By Amanda Wasielewski | Text-to-image generation tools, such as DALL·E, Midjourney, and Stable Diffusion, were released to the public in 2022. In their wake, communities of artists and amateurs sprang up to share prompts and images created with the help of these tools. This essay investigates two of the common quirks or issues that arise for users of these image generation platforms: the problem of representing human hands and the attendant issue of generating the desired number of any object or appendage. First, I address the issue that image generators have with generating normative human hands and how DALL·E has tried to correct this issue by only providing generations of normative human hands, even when a prompt asks for a different configuration. Secondly, I address how this hand problem is part of a larger issue in these systems where they are unable to count or reproduce the desired number of objects in a particular image, even when explicitly prompted to do so. This essay ultimately argues that these common issues indicate a deeper conundrum for large AI models: the problem of representation and the creation of meaning.

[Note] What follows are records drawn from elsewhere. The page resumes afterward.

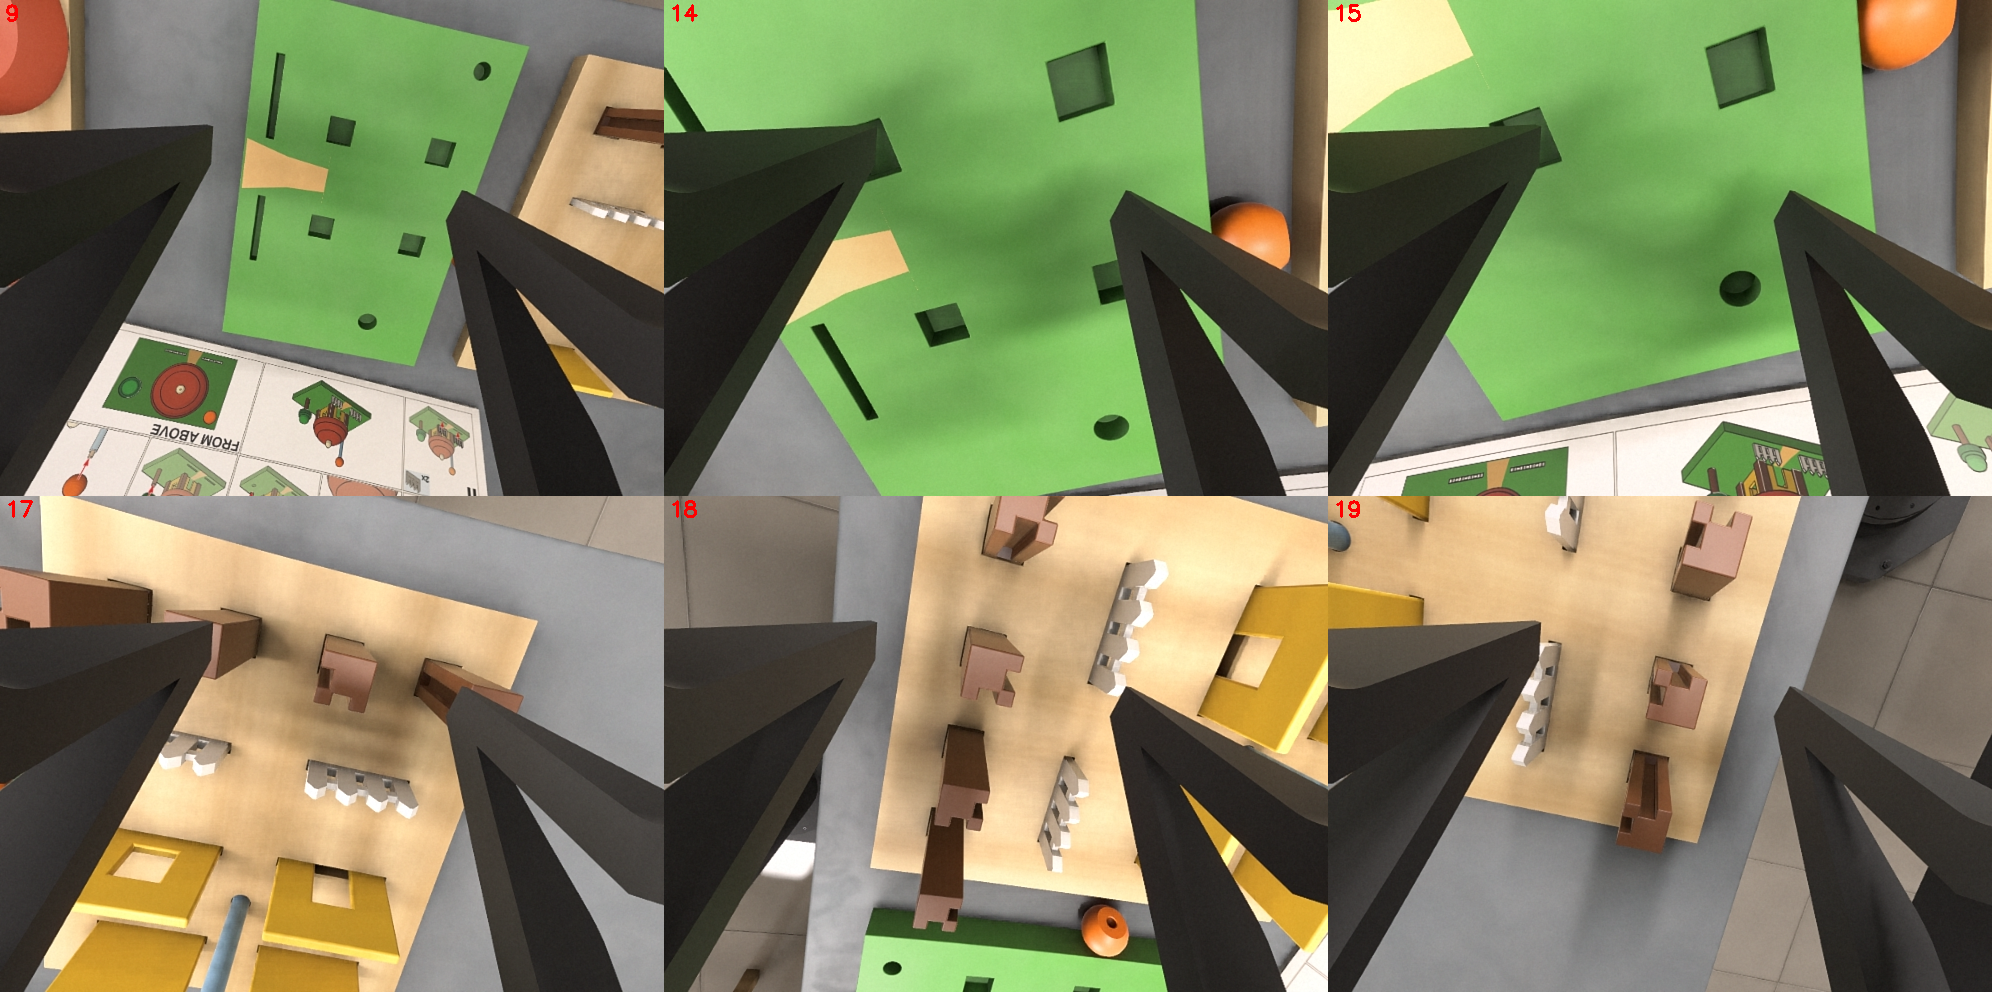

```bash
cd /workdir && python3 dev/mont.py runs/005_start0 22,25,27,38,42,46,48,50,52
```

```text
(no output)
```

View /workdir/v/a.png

How to Read an AI Image Toward a Media Studies Methodology for the Analysis of Synthetic Images

By Eryk Salvaggio | Generated images are data patterns inscribed into pictures, and close readings can reveal aspects of these image-text datasets and the human decisions behind them. Examining AI-generated images as ›infographics‹ informs a methodology, described in this paper, for the analysis of these images within a media studies framework. It proposes an analytical methodology to determine how information patterns manifest through visual representations. This methodology consists of generating a series of images of interest. It examines this sample of images as a non-linear sequence. The paper finds examples of patterns, absences, strengths, and weaknesses and connects them to structures of the underlying model and dataset. The hypothesis is extended to a broader sample. The paper offers a case study, reading to images of humans kissing created through DALL·E 2. The paper draws conclusions and presents avenues of future exploration.

The New Value of the Archive AI Image Generation and the Visual Economy of ‘Style’

By Roland Meyer | Text-to-image generators such as DALL·E 2, Midjourney, or Stable Diffusion promise to produce any image on command, thus transforming mere ekphrasis into a means of production. However, prompts should not be understood as instructions to be carried out, but rather as generative search commands that guide AI models through the stochastic spaces of possible images. A comparison can thus be drawn between text-image generators and stock photography databases. But while stock photography searches retrieve pre-existing images, prompts are used to explore latent possibilities. This, the article argues, fundamentally changes how value is attributed to individual images. AI image generation fosters the emergence of a new networked model of visual economy, one that does not rely on closed image archives as monetizable assets, but rather conceives of the entire web as a freely available resource that can be mined at scale. Whereas in the older model each image has a precisely determinable value, what DALL·E, Midjourney, and Stable Diffusion monetize is not the individual image itself, but rather ‘styles’: repeatable visual patterns derived from the aggregation and analysis of large ensembles of images.

The AI Image, the Dream, and the Statistical Unconscious

By Jens Schröter | As has been remarked several times in the recent past, the images generated by AI systems like DALL·E, Stable Diffusion, or Midjourney have a certain surrealist quality. In the present essay I want to analyze the dreamlike quality of (at least some) AI-generated images. This dreaminess is related to Freud’s comparison of the mechanism of condensation in dreams with Galton’s composite photography, which he reflected explicitly with regard to statistics – which are also a basis of today’s AI images. The superimposition of images results at the same time in generalized images of an uncanny sameness and in a certain blurriness. Does the fascination of (at least some) AI-generated images result in their relation to a kind of statistical unconscious?